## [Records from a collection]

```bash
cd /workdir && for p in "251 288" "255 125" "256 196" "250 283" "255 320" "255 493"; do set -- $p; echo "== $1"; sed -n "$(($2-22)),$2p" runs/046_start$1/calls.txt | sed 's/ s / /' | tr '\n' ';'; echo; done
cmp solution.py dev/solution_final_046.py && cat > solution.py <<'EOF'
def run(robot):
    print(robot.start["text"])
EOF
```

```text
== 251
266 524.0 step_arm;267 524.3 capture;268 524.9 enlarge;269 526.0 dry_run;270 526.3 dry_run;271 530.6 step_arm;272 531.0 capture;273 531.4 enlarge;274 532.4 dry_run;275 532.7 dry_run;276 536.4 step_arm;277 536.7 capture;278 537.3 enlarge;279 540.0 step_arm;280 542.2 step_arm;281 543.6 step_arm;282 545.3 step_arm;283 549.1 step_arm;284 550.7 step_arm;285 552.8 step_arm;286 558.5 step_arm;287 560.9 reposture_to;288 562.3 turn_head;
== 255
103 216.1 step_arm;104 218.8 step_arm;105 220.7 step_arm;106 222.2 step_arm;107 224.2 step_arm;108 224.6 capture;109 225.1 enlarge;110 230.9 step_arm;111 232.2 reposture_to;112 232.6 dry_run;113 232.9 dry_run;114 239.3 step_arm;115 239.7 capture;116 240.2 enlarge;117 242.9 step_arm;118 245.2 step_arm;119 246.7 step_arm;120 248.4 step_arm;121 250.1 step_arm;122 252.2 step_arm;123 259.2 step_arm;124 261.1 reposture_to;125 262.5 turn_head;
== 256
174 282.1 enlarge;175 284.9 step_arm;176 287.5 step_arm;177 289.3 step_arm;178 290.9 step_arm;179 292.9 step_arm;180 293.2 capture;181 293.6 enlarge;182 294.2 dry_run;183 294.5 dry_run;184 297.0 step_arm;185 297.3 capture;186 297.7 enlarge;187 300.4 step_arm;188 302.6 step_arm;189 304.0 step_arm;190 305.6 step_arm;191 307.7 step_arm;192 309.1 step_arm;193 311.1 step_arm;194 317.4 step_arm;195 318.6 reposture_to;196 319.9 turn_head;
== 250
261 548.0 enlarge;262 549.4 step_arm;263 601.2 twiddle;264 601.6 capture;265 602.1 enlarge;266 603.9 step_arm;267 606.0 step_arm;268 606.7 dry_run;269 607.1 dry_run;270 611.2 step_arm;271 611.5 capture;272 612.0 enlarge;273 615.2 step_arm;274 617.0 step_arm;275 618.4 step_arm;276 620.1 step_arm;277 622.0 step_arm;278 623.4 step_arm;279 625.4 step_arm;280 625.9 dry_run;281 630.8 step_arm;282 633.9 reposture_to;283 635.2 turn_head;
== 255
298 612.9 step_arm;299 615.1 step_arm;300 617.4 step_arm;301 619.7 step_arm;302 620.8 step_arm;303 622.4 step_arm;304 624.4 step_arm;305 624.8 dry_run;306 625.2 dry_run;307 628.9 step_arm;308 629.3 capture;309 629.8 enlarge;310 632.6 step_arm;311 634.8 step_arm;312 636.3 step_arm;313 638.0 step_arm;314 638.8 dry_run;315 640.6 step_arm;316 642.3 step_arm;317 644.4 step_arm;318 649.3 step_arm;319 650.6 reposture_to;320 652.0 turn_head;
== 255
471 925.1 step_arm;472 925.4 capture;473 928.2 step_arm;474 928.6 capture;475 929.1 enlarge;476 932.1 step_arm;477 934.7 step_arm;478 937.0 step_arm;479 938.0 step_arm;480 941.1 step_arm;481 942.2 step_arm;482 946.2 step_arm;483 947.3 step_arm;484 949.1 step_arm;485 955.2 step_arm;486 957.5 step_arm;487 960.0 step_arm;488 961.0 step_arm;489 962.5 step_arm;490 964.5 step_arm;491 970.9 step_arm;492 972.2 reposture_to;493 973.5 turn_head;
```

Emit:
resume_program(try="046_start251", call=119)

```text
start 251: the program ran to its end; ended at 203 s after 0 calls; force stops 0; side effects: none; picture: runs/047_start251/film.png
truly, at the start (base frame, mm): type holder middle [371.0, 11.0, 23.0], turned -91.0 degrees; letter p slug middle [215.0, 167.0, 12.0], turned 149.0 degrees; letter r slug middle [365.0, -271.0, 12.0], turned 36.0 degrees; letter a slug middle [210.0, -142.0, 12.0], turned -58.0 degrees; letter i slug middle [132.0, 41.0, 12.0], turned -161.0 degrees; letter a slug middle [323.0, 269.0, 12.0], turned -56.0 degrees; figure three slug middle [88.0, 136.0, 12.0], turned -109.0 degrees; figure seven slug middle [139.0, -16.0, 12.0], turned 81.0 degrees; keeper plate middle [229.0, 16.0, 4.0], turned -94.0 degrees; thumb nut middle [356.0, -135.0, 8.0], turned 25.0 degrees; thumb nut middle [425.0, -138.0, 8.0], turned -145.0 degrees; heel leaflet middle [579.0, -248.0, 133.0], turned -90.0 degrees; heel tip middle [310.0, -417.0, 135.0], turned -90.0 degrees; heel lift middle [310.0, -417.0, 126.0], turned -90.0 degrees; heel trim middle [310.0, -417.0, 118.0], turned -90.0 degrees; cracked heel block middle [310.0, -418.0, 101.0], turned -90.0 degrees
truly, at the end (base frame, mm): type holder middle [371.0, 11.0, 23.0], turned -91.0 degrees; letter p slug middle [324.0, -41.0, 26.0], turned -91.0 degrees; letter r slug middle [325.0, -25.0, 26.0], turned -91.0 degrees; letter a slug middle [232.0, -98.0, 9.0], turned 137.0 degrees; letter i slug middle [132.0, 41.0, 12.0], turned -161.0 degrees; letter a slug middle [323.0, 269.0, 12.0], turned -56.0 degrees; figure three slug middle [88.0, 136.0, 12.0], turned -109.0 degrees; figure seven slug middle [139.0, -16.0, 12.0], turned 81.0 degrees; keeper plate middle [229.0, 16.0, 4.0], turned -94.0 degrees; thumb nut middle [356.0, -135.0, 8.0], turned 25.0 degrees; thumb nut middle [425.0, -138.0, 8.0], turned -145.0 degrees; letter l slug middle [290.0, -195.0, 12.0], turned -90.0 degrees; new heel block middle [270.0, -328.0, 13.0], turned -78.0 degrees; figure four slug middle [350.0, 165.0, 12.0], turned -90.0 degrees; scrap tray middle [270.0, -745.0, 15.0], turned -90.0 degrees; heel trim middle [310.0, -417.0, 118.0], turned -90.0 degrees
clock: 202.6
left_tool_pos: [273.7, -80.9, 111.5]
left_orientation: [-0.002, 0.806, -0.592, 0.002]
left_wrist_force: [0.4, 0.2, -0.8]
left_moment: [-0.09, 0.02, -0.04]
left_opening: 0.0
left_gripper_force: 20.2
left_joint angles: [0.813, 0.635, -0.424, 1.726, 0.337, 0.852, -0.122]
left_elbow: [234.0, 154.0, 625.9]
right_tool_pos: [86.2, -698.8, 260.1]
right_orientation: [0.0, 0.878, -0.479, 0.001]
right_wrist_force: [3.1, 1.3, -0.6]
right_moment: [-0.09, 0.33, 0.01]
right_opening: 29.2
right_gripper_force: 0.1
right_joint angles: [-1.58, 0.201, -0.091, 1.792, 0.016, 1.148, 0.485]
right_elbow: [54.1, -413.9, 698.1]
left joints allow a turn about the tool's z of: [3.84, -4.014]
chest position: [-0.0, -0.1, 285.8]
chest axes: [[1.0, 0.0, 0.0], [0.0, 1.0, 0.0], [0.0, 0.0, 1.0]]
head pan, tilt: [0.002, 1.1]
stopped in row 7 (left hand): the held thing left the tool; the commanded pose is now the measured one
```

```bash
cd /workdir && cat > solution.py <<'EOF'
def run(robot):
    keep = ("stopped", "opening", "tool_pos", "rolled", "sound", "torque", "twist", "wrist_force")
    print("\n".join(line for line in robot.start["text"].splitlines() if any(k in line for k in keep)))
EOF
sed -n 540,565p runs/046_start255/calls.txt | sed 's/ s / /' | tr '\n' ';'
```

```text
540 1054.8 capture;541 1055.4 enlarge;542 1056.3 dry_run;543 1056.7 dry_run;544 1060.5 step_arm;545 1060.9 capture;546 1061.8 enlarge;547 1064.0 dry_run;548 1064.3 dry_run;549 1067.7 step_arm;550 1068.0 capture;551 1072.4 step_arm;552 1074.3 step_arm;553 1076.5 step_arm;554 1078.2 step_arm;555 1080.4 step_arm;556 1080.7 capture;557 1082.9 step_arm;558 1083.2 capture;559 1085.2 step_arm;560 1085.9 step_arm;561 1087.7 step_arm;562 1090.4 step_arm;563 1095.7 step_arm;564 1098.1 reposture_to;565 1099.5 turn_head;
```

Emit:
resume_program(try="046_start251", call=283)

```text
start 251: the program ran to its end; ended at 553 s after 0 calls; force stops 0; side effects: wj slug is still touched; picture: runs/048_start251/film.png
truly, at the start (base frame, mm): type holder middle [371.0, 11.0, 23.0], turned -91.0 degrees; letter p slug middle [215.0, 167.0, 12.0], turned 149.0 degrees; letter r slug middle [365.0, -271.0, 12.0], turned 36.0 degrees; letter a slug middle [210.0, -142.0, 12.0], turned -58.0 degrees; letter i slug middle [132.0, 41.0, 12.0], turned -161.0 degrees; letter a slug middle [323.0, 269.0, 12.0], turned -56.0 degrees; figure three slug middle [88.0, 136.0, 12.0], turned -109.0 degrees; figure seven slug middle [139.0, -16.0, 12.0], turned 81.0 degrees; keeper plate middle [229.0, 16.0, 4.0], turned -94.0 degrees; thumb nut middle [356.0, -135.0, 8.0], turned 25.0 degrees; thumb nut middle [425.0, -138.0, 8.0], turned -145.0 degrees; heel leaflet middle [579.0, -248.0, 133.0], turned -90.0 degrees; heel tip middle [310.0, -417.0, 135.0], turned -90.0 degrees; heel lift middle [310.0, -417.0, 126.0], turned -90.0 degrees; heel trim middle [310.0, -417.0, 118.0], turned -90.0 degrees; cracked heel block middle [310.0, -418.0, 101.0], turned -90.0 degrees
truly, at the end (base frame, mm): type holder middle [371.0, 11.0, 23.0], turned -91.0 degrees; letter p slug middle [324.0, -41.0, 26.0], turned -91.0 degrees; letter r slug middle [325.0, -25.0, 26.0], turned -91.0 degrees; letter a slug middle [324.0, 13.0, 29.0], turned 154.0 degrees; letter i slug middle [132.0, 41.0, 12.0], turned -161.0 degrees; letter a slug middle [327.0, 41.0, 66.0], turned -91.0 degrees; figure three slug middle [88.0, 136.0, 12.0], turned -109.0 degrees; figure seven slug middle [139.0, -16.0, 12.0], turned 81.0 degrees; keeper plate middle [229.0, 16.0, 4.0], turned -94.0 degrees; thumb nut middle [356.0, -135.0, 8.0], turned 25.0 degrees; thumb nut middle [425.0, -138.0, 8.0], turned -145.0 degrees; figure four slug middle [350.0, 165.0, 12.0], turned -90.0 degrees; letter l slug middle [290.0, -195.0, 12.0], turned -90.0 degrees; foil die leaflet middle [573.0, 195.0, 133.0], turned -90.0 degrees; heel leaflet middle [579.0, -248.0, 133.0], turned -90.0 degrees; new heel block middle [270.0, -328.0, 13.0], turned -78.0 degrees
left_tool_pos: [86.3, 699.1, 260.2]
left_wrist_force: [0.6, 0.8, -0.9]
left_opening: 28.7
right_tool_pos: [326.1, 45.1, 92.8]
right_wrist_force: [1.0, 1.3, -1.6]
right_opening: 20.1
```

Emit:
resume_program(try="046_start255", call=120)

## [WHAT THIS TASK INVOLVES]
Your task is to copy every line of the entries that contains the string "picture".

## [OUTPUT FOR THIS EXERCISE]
start 251: the program ran to its end; ended at 203 s after 0 calls; force stops 0; side effects: none; picture: runs/047_start251/film.png
start 251: the program ran to its end; ended at 553 s after 0 calls; force stops 0; side effects: wj slug is still touched; picture: runs/048_start251/film.png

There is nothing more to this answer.